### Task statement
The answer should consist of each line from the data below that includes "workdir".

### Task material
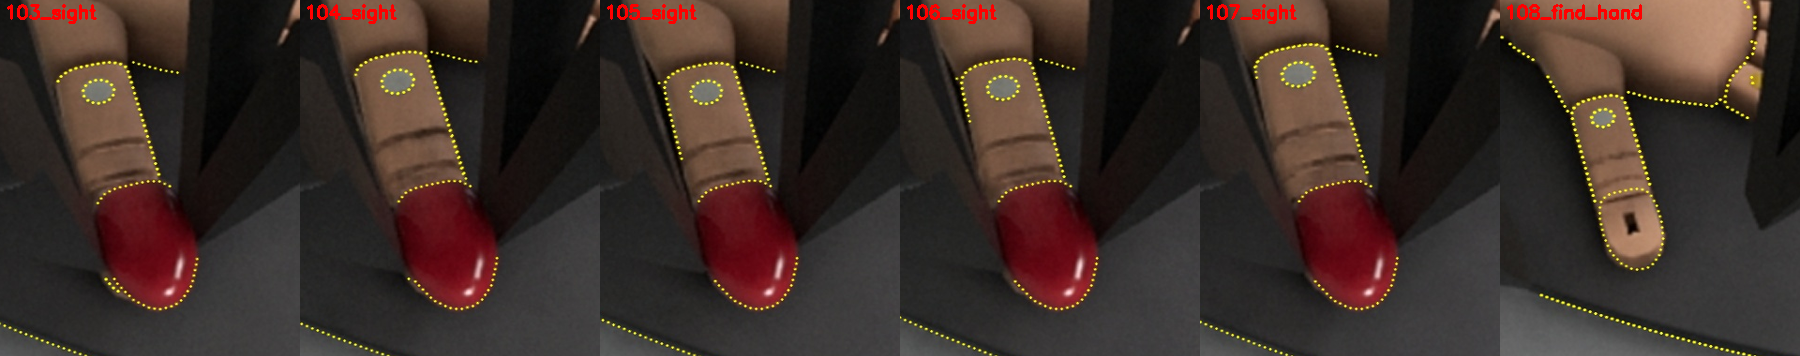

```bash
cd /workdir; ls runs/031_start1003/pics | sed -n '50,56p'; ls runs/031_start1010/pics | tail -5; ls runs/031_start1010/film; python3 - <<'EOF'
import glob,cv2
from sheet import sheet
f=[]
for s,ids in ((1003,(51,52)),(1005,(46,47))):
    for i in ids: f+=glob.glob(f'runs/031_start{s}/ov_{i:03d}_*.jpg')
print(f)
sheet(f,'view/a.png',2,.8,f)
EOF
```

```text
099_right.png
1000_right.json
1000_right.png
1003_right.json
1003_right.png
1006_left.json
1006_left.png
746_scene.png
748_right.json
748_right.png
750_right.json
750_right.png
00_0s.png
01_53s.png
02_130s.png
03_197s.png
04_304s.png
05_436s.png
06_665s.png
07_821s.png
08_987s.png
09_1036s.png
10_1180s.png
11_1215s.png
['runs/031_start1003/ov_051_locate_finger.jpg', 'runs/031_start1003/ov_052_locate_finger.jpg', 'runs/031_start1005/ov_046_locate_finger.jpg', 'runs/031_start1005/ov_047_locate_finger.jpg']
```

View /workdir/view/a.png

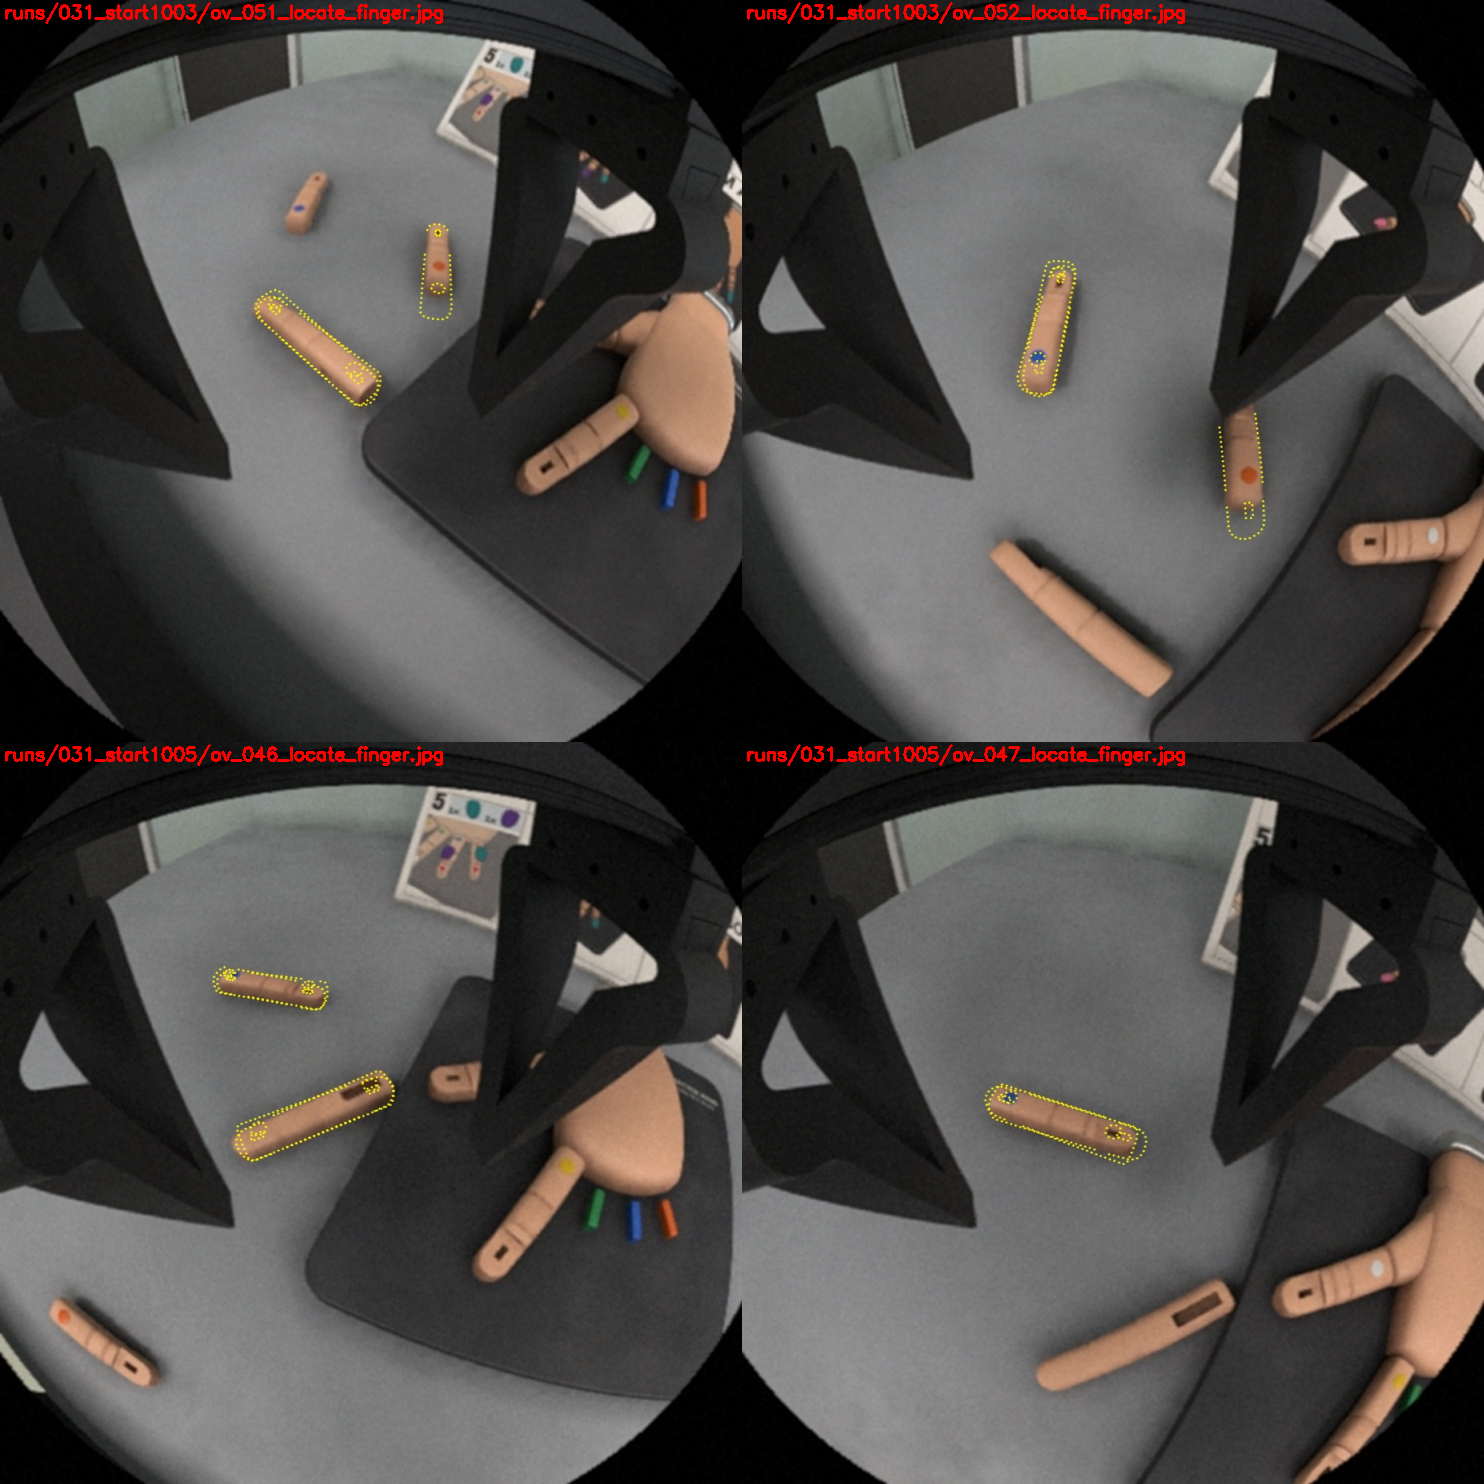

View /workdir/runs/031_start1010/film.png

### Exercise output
cd /workdir; ls runs/031_start1003/pics | sed -n '50,56p'; ls runs/031_start1010/pics | tail -5; ls runs/031_start1010/film; python3 - <<'EOF'
View /workdir/view/a.png
View /workdir/runs/031_start1010/film.png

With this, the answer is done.